Slight problem with that: The Airbnb testimony is backed up by evidence that MC Soho, the Manafort family company that owned 29 Howard Street, reported that the place was rented out in 2015 and 2016, and took deductions for rental income of over $100,000 on the place. In order to buy that Manafort didn’t wittingly deceive the bank about the rental status of the New York home, you’d have to believe that he didn’t review the taxes for MC Soho, where he was part owner.
Running a con: There’s another problem with the theory that Yohai was renting out the Howard Street property behind Manafort’s back: an email to Yohai about Citizen’s Bank’s appraiser. Appraisers are supposed to assess the value of a house and give the bank a heads-up about whether it’s being used as either a rental home or a residence. If the appraiser had reported Manafort’s Howard Street home as a rental, he would’ve been out of luck fast on his mortgage application.
Shortly before Citizen’s Bank's appraiser swung by 29 Howard Street, Manafort sent his son-in-law a fairly incriminating-sounding email tipping them off that the bank’s guy would be around and gave them some advice. “Remember, he believes that you and Jessica are living there,” he wrote. It’s not quite a smoking gun but it sure sounds an awful lot like Manafort, aware that his kids weren’t living at Howard Street, told them to hurry up and pretend that they were.
La-La-Land: The most damning exhibit offered on Thursday was a loan application Manafort made with his son-in-law. The prosecution called up Gary Seferian, an executive at the Banc of California, who testified that Yohai and Manafort were asking for a $5 million loan for a business that would flip luxury homes in West Hollywood. On the loan application, prosecutors had Seferian read out a section of the loan application where Manafort was supposed to list the total value of debts he had on his real-estate properties. The paperwork, signed on March 9, 2016, listed only $1.37 million in debt for the 29 Howard Street. Just five days before he signed that form, Manafort had closed with Citizen’s Bank on a $3.4 million-dollar loan at the same property but the information never made it onto the Banc of California’s application—and made Manafort a more attractive loan customer than he should’ve been.
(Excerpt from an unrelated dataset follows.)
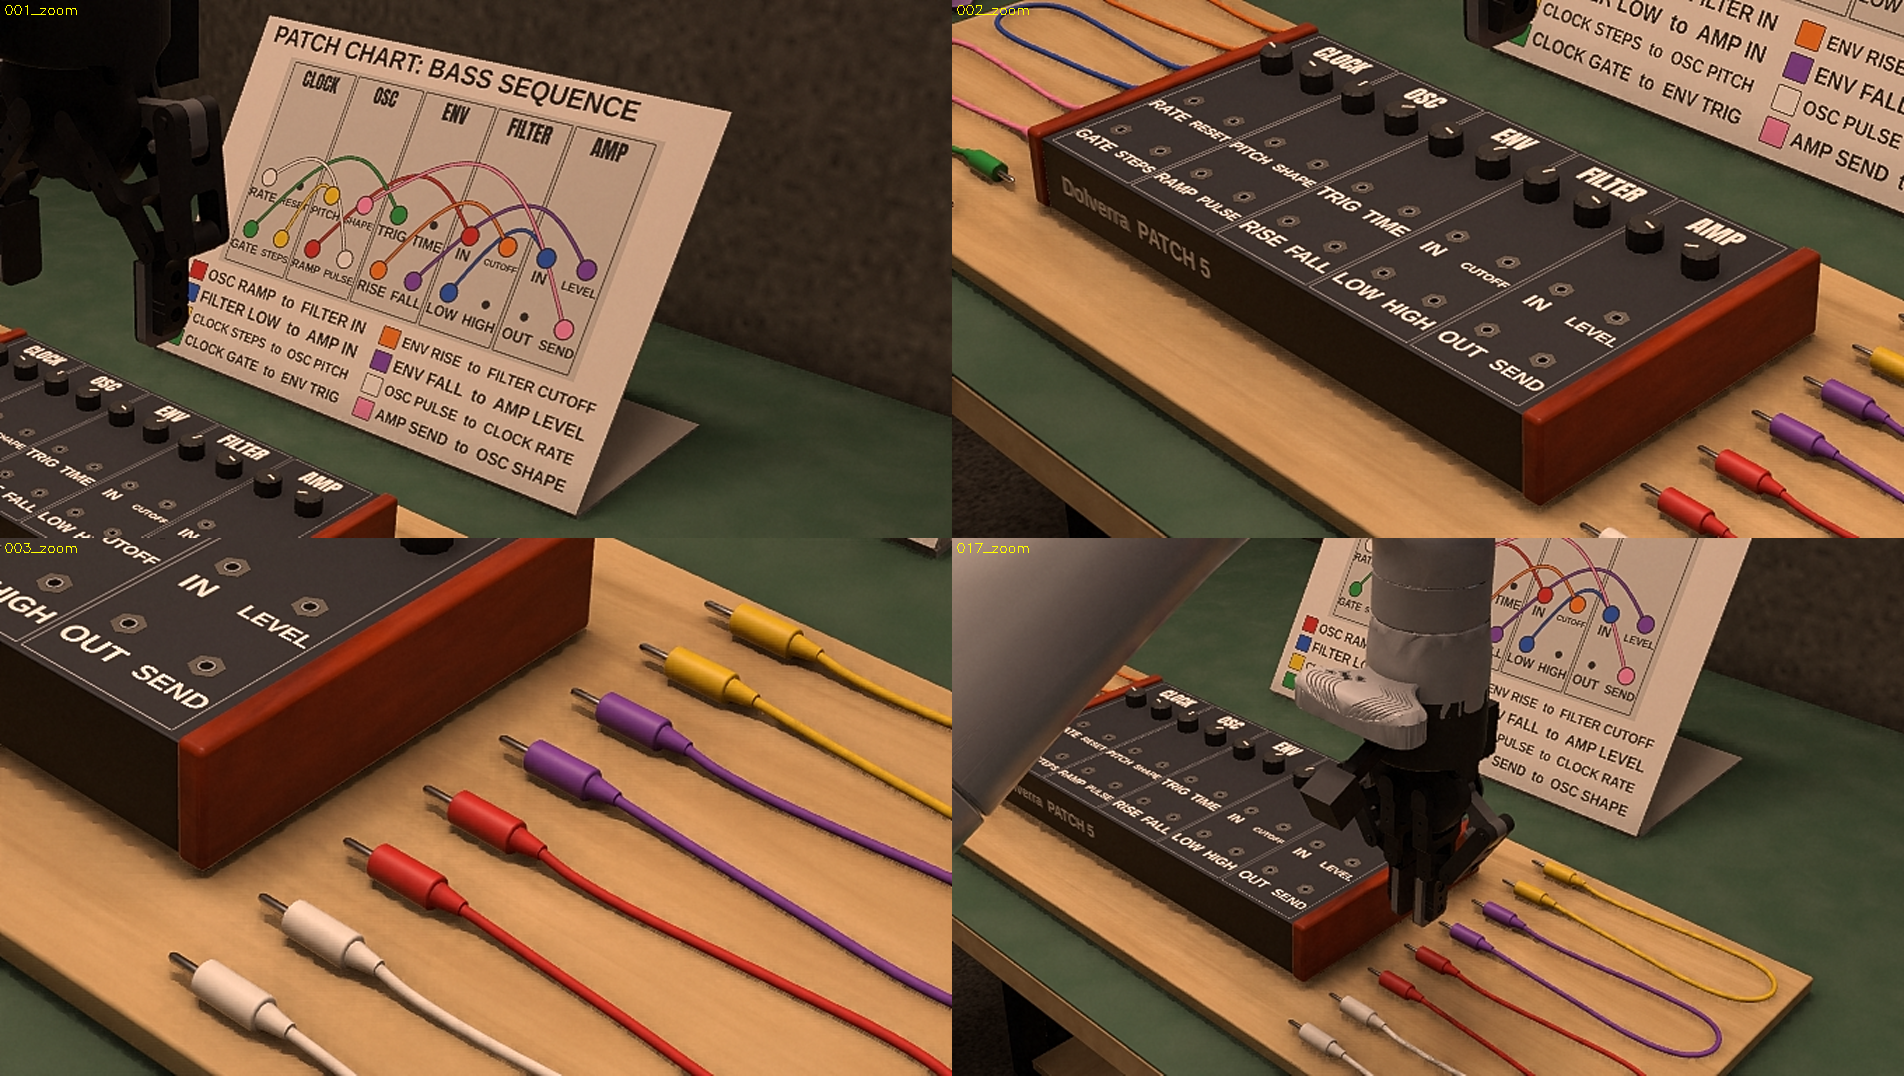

Why it’s so damning: This is a clear case where there’s no dispute that Manafort personally signed a legal document about an issue where he must’ve been knowledgeable and where there’s no insinuation that either Yohai, Gates, or anyone else put the lowball debt figure for 29 Howard Street on the form for him. The defense team has tried its best—and done a good job, circumstances considering—to offer reasons and excuses about why Manafort could’ve accidentally committed bank fraud without intent on different occasions. But Nanavati had no response to the Howard Street loan information at the Banc of California today.
Not stacking up: Manafort is trying to get jurors to believe that he simply couldn’t keep track of his own financials. It’s not just that he’s asking the jury to believe he was deceived by those he trusted—but that he was so easily deceived. Given that Manafort spent $100,000 a year for a bookkeeping service, had a team of accountants, and showed up as copied on emails containing forged or incorrect financial and legal paperwork that should’ve been obvious, it’s getting harder to believe.